Menang di Quick Count, TKN Tak Ingin Buru-Buru Bahas Kursi Menteri

Fadel Prayoga, Okezone · Jum'at 19 April 2019 06:15 WIB
https: img.okezone.com content 2019 04 19 605 2045446 menang-di-quick-count-tkn-tak-ingin-buru-buru-bahas-kursi-menteri-Mze5f6wNxZ.jpg Jokowi-Ma'ruf Amin (Foto: Okezone)

JAKARTA – Capres-cawapres, Joko Widodo (Jokowi)-Ma’ruf Amin menunjukkan tren positif dalam keikutsertaannya di Pilpres 2019. Terlihat dari hasil hitung cepat yang dilakukan beberapa lembaga survei, paslon nomor urut 01 mengalahkan Prabowo Subianto-Sandiaga Uno dengan selisih suara mencapai 10 persen.

Wakil Sekretaris TKN Jokowi-Ma’ruf, Ahmad Rofiq mengatakan, pihaknya tak ingin menyikapi kemenangan di quick count dengan langsung membahas pembagian kursi menteri bersama seluruh partai politik yang tergabung dalam koalisi.
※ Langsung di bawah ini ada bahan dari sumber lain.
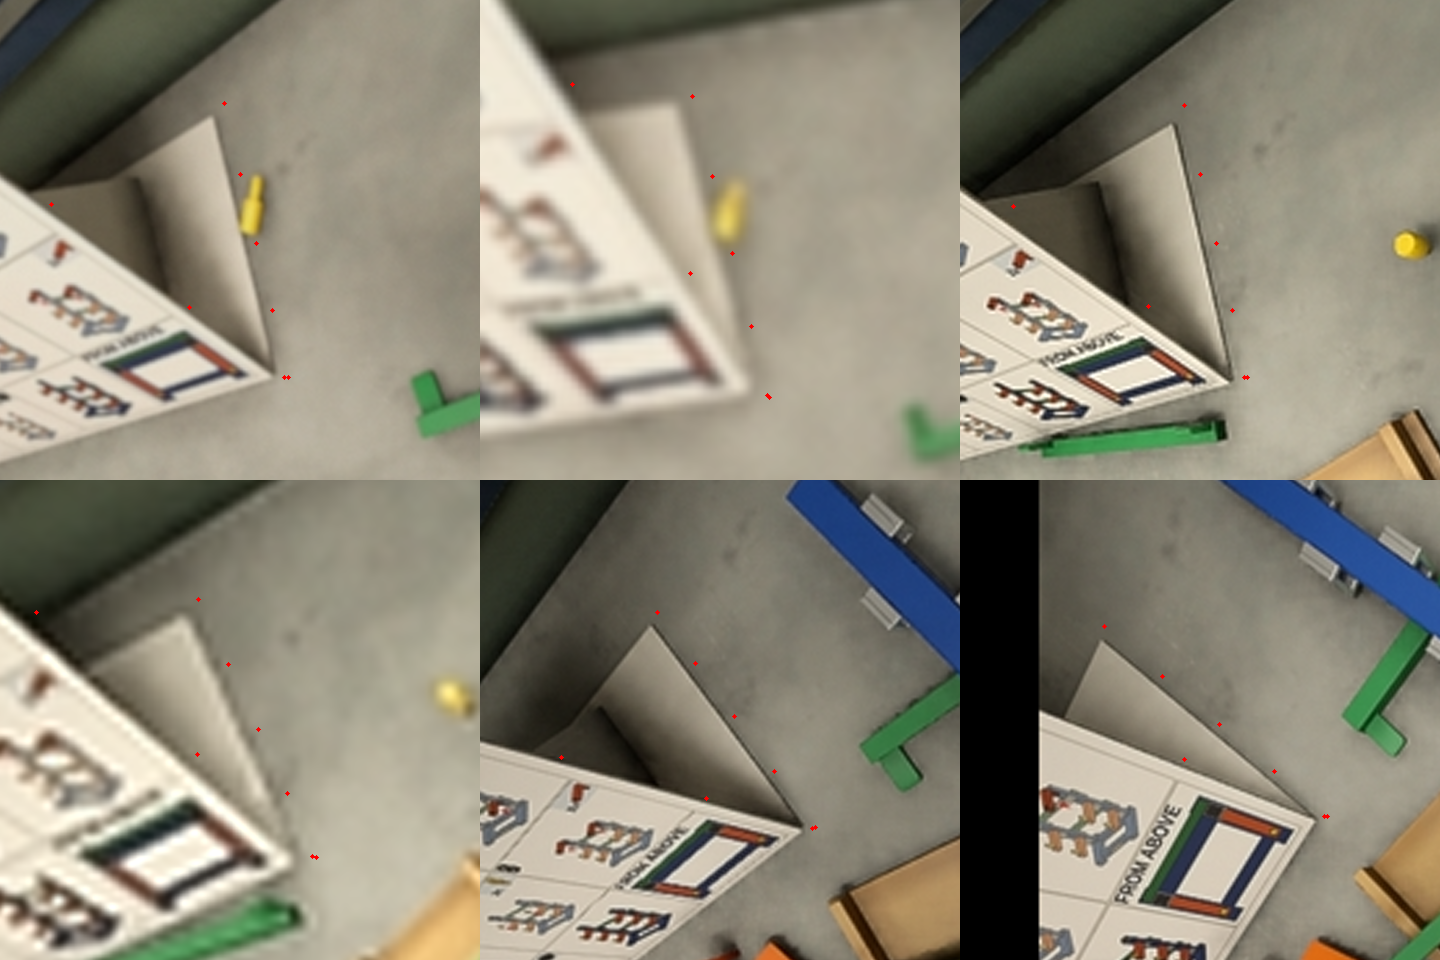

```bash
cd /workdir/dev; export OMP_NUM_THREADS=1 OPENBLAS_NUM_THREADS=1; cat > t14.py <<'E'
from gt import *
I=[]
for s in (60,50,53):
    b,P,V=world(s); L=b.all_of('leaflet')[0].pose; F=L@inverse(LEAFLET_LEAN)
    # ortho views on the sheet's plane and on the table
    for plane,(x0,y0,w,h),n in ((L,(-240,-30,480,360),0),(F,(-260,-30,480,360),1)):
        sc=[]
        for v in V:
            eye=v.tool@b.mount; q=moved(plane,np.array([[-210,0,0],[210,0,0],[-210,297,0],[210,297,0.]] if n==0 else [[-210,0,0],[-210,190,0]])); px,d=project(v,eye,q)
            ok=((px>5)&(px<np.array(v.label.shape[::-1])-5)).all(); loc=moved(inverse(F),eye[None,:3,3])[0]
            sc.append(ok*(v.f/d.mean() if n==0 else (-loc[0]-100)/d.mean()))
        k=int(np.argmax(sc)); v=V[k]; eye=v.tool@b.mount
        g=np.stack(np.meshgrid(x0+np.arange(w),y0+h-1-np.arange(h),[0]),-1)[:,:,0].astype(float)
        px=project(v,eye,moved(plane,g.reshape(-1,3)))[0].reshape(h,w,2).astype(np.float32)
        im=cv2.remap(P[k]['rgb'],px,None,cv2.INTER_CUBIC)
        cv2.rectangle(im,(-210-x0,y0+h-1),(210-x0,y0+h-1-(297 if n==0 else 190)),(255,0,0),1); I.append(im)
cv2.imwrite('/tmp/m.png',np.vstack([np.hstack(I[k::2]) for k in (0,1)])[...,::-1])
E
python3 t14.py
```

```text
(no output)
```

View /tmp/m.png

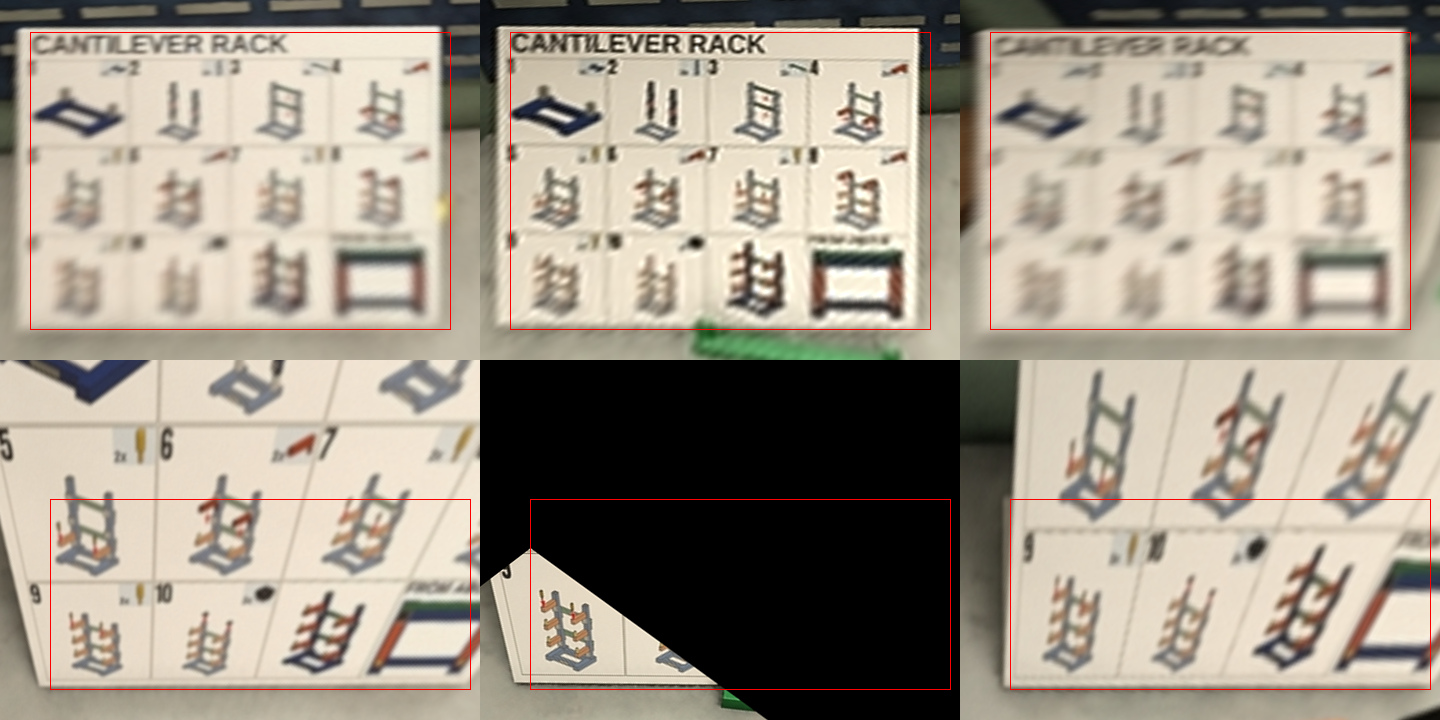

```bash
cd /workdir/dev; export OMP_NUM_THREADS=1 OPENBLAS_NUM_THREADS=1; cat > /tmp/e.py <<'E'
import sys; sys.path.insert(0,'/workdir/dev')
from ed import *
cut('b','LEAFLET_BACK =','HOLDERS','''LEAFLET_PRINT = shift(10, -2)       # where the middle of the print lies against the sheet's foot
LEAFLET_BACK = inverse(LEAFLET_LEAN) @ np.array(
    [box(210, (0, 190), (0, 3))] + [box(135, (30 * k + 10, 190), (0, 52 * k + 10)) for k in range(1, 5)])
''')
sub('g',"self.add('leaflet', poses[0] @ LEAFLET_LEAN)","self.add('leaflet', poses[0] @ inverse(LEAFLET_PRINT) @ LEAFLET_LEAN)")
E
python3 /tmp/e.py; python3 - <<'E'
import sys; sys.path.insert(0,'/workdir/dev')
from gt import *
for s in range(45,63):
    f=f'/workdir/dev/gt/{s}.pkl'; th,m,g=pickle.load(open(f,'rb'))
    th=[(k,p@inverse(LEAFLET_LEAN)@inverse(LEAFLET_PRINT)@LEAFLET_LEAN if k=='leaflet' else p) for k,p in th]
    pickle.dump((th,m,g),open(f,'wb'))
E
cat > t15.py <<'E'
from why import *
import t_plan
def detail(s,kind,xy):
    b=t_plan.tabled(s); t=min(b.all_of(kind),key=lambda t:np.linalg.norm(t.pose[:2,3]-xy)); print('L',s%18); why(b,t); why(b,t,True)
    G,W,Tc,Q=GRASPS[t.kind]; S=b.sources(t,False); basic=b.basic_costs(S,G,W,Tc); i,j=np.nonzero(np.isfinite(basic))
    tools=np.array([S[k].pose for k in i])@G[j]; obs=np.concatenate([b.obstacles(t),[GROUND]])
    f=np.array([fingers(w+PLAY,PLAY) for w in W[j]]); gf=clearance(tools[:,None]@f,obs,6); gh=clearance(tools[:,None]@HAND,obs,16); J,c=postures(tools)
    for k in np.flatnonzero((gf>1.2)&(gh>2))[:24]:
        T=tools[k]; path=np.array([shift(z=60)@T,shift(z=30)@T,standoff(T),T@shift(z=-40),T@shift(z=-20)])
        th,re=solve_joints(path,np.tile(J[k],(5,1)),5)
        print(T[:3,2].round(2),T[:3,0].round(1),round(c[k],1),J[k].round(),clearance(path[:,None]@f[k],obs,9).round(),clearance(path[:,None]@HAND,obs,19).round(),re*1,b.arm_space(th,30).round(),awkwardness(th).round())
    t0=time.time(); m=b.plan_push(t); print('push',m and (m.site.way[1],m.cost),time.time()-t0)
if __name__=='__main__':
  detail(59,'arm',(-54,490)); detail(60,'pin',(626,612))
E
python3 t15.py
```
Ia mengaku tak ingin terlalu jumawa, sehingga langsung membicarakan tokoh-tokoh parpol yang diplot menjadi pembantu presiden.

Diketahui, paslon nomor urut 01 itu didukung oleh sembilan partai politik, yakni PDIP, Golkar, PKB, PPP, Perindo, NasDem, PSI, PKPI dan Hanura.

“Kalau soal pembagian itu (kursi menteri) akan dibahas setelah pengumuman resmi KPU. Karena itu yang menjadi patokan TKN. Kita juga tudak mau gegabah,” kata Rofiq kepada Okezone, Jumat (19/4/2019).

(Baca Juga: Mahfud MD: Sebaiknya Semua Pihak Tenang, Belum Ada Pemenang Pilpres)

Dari data yang dihimpun Okezone, suara masuk pada quick count Lingkaran Survei Indonesia (LSI) Denny JA sudah 99,95 persen. Jokowi-Ma'ruf Amin meraih suara 55,67 persen dan Prabowo-Sandi 44,33 persen.

Jokowi-Maruf Amin

Pada quick count Indikator Politik Indonesia, suara sudah masuk 95,70 persen. Jokowi-Ma'ruf meraih 53,91 persen dan Prabowo-Sandi 46,09%. Serupa pada quick count Konsep Indonesia, suara masuk sudah 94,15 persen. Jokowi-Ma'ruf meraih 53,51 persen dan Prabowo-Sandi 46,49 persen.

Sementara hitung cepat Voxpol Center, suara masuk sudah 100 persen. Suara Jokowi-Ma'ruf 54,55 persen dan Prabowo-Sandi 45,45%.

Menurut dia, hasil quick count tak bisa dijadikan dasar penetapan capres-cawapres resmi terpilih sebagai presiden-wakil presiden. Sebab, di dalam Undang-Undang Pemilu peserta pilpres dinyatakan menang pesta demokrasi itu melalui penghitungan manual yang dilakukan oleh KPU.

“Mari kita tunggu bersama hasil penghitungan suara manual KPU,” ujarnya.